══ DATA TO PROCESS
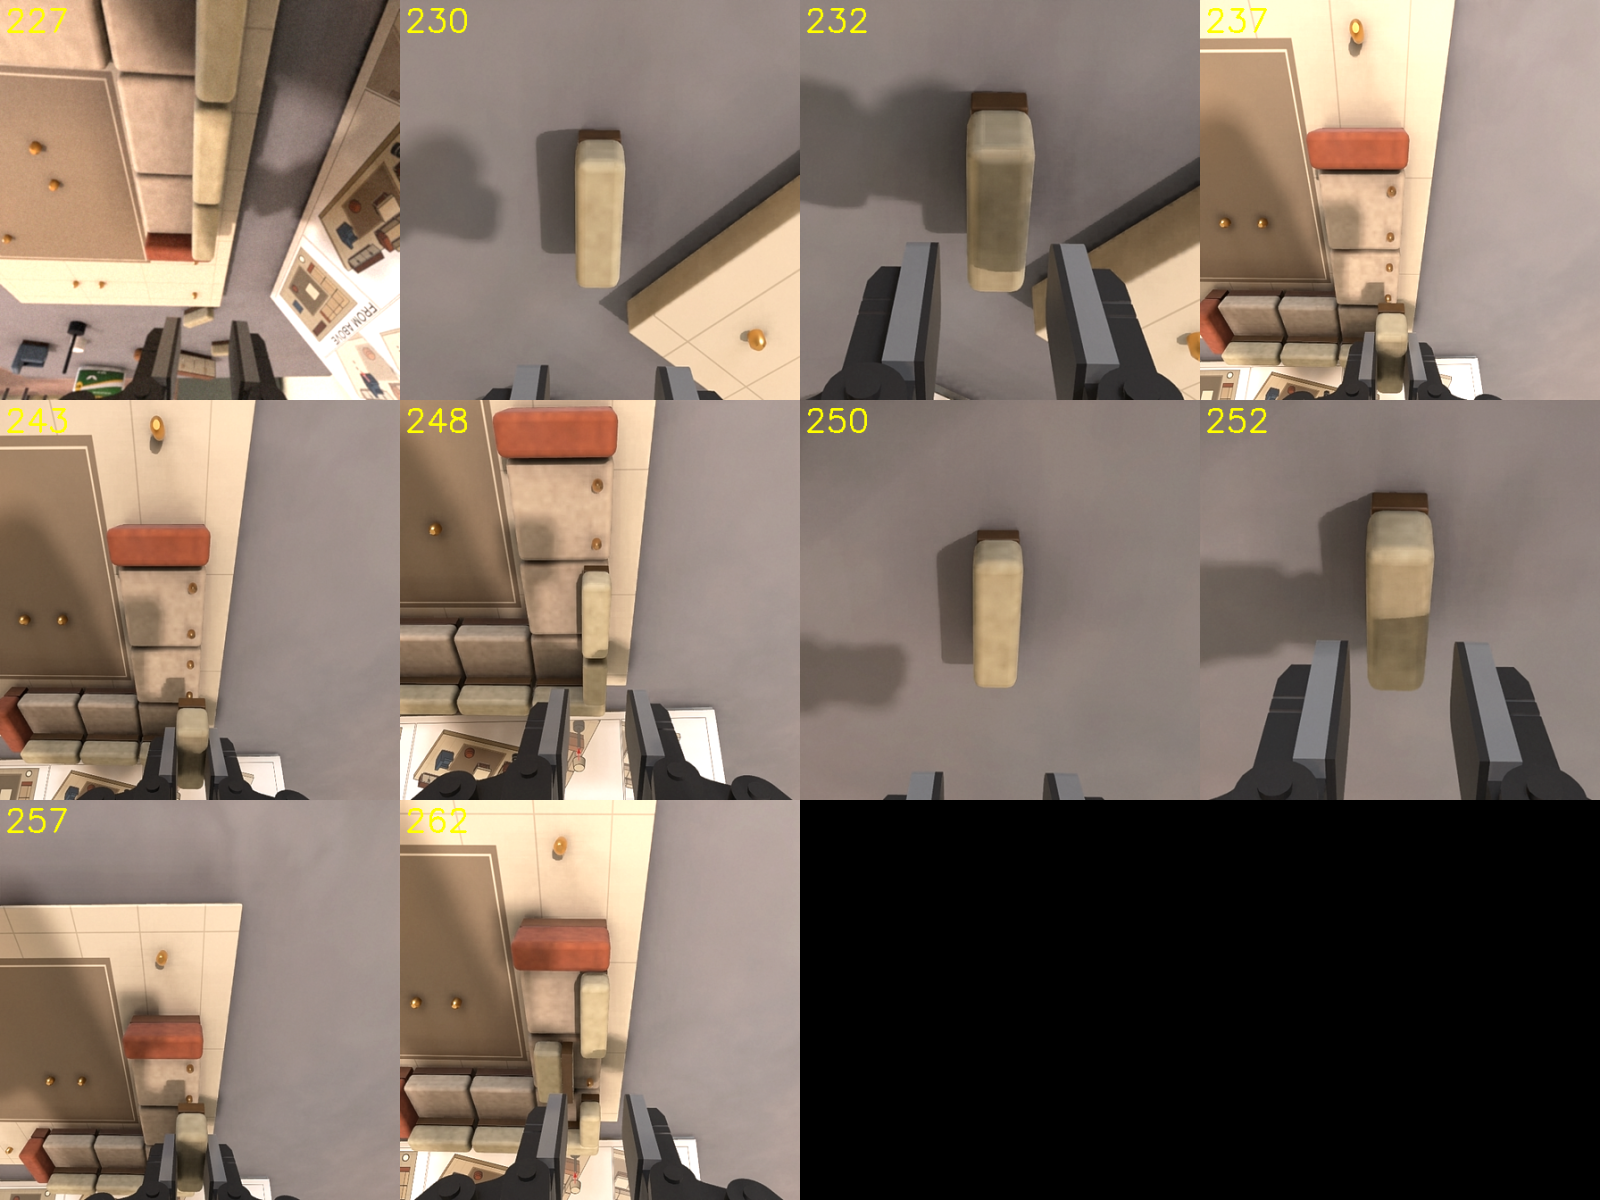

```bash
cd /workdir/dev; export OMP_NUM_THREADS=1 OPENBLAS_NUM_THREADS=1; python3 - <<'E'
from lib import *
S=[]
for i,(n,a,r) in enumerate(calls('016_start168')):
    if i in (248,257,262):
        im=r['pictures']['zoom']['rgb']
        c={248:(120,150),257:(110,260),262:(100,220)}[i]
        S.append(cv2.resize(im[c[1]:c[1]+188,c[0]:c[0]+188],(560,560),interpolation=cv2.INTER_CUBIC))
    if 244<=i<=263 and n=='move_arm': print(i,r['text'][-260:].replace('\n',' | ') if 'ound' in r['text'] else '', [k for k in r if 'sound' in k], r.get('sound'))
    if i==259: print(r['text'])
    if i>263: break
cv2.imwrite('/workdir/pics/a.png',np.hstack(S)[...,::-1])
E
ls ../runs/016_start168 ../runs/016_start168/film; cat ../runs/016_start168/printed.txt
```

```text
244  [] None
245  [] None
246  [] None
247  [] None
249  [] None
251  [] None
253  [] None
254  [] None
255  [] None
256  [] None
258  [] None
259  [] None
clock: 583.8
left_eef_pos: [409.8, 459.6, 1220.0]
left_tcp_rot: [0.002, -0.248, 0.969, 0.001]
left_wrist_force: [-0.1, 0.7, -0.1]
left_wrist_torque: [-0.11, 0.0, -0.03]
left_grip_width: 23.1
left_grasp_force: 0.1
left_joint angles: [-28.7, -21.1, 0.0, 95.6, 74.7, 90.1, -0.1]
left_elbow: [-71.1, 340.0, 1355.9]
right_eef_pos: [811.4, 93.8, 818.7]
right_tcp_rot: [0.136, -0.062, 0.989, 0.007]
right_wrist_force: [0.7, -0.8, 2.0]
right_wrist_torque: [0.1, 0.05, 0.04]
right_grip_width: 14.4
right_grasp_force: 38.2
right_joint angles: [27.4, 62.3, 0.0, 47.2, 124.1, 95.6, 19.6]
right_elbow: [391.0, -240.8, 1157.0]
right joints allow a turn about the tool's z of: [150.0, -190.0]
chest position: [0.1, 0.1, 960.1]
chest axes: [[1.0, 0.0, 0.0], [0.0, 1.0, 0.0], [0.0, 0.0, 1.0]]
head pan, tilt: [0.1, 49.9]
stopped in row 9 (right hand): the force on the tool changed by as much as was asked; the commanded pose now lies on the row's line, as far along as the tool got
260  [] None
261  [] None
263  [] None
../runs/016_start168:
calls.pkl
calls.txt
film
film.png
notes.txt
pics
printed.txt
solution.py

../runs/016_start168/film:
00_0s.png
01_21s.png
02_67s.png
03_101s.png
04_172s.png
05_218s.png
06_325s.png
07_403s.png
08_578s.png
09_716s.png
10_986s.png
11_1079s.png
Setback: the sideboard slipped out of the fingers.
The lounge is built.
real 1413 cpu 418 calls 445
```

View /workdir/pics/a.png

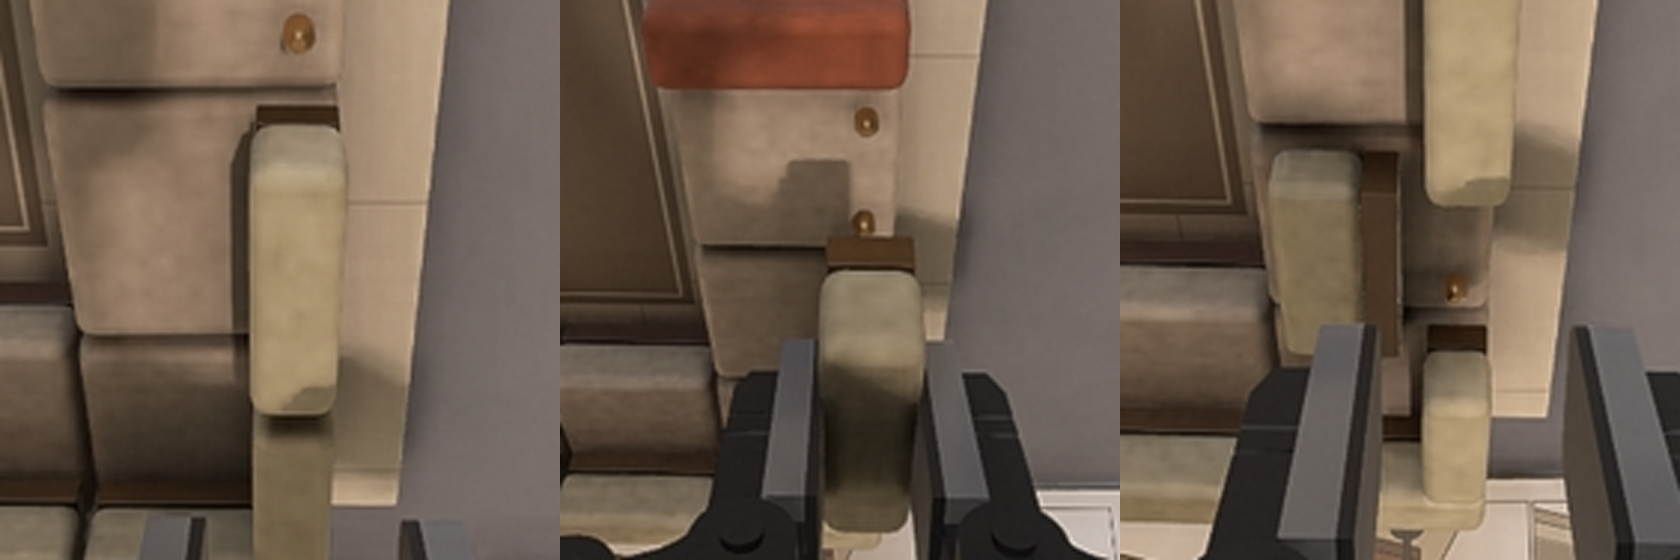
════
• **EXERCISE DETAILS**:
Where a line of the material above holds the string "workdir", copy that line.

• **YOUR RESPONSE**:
cd /workdir/dev; export OMP_NUM_THREADS=1 OPENBLAS_NUM_THREADS=1; python3 - <<'E'
cv2.imwrite('/workdir/pics/a.png',np.hstack(S)[...,::-1])
View /workdir/pics/a.png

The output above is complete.